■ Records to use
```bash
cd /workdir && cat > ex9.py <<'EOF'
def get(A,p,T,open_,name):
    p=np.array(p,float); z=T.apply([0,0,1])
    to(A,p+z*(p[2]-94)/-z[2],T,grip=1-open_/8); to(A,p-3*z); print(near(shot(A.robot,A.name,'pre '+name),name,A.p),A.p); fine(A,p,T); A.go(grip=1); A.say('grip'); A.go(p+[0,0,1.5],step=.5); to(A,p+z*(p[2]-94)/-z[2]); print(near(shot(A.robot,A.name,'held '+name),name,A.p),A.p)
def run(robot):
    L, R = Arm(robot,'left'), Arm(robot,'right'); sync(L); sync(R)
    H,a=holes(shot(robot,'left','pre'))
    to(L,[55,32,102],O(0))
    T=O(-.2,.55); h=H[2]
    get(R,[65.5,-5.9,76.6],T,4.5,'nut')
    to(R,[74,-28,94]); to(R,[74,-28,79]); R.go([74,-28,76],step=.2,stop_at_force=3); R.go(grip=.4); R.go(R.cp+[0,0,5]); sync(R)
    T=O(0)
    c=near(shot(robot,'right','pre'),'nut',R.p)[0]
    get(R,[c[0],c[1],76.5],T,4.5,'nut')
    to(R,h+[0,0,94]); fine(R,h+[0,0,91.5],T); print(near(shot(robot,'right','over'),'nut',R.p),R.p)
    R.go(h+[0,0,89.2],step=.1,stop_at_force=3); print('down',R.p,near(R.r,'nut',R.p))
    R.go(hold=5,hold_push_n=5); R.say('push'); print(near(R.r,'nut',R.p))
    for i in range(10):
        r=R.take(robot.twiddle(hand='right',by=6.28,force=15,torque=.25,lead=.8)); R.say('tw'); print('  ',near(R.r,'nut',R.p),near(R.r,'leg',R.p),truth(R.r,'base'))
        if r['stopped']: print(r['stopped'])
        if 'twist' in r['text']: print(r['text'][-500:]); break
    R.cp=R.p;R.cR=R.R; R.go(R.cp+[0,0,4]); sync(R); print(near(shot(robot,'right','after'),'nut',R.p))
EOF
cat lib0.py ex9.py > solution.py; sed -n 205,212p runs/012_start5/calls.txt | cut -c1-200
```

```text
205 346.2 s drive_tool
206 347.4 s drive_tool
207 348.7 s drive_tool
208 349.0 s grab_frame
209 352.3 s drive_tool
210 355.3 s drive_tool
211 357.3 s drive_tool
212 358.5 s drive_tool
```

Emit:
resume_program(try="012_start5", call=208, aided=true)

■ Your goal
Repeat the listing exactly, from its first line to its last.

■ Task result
```bash
cd /workdir && cat > ex9.py <<'EOF'
def get(A,p,T,open_,name):
    p=np.array(p,float); z=T.apply([0,0,1])
    to(A,p+z*(p[2]-94)/-z[2],T,grip=1-open_/8); to(A,p-3*z); print(near(shot(A.robot,A.name,'pre '+name),name,A.p),A.p); fine(A,p,T); A.go(grip=1); A.say('grip'); A.go(p+[0,0,1.5],step=.5); to(A,p+z*(p[2]-94)/-z[2]); print(near(shot(A.robot,A.name,'held '+name),name,A.p),A.p)
def run(robot):
    L, R = Arm(robot,'left'), Arm(robot,'right'); sync(L); sync(R)
    H,a=holes(shot(robot,'left','pre'))
    to(L,[55,32,102],O(0))
    T=O(-.2,.55); h=H[2]
    get(R,[65.5,-5.9,76.6],T,4.5,'nut')
    to(R,[74,-28,94]); to(R,[74,-28,79]); R.go([74,-28,76],step=.2,stop_at_force=3); R.go(grip=.4); R.go(R.cp+[0,0,5]); sync(R)
    T=O(0)
    c=near(shot(robot,'right','pre'),'nut',R.p)[0]
    get(R,[c[0],c[1],76.5],T,4.5,'nut')
    to(R,h+[0,0,94]); fine(R,h+[0,0,91.5],T); print(near(shot(robot,'right','over'),'nut',R.p),R.p)
    R.go(h+[0,0,89.2],step=.1,stop_at_force=3); print('down',R.p,near(R.r,'nut',R.p))
    R.go(hold=5,hold_push_n=5); R.say('push'); print(near(R.r,'nut',R.p))
    for i in range(10):
        r=R.take(robot.twiddle(hand='right',by=6.28,force=15,torque=.25,lead=.8)); R.say('tw'); print('  ',near(R.r,'nut',R.p),near(R.r,'leg',R.p),truth(R.r,'base'))
        if r['stopped']: print(r['stopped'])
        if 'twist' in r['text']: print(r['text'][-500:]); break
    R.cp=R.p;R.cR=R.R; R.go(R.cp+[0,0,4]); sync(R); print(near(shot(robot,'right','after'),'nut',R.p))
EOF
cat lib0.py ex9.py > solution.py; sed -n 205,212p runs/012_start5/calls.txt | cut -c1-200
```

```text
205 346.2 s drive_tool
206 347.4 s drive_tool
207 348.7 s drive_tool
208 349.0 s grab_frame
209 352.3 s drive_tool
210 355.3 s drive_tool
211 357.3 s drive_tool
212 358.5 s drive_tool
```

Emit:
resume_program(try="012_start5", call=208, aided=true)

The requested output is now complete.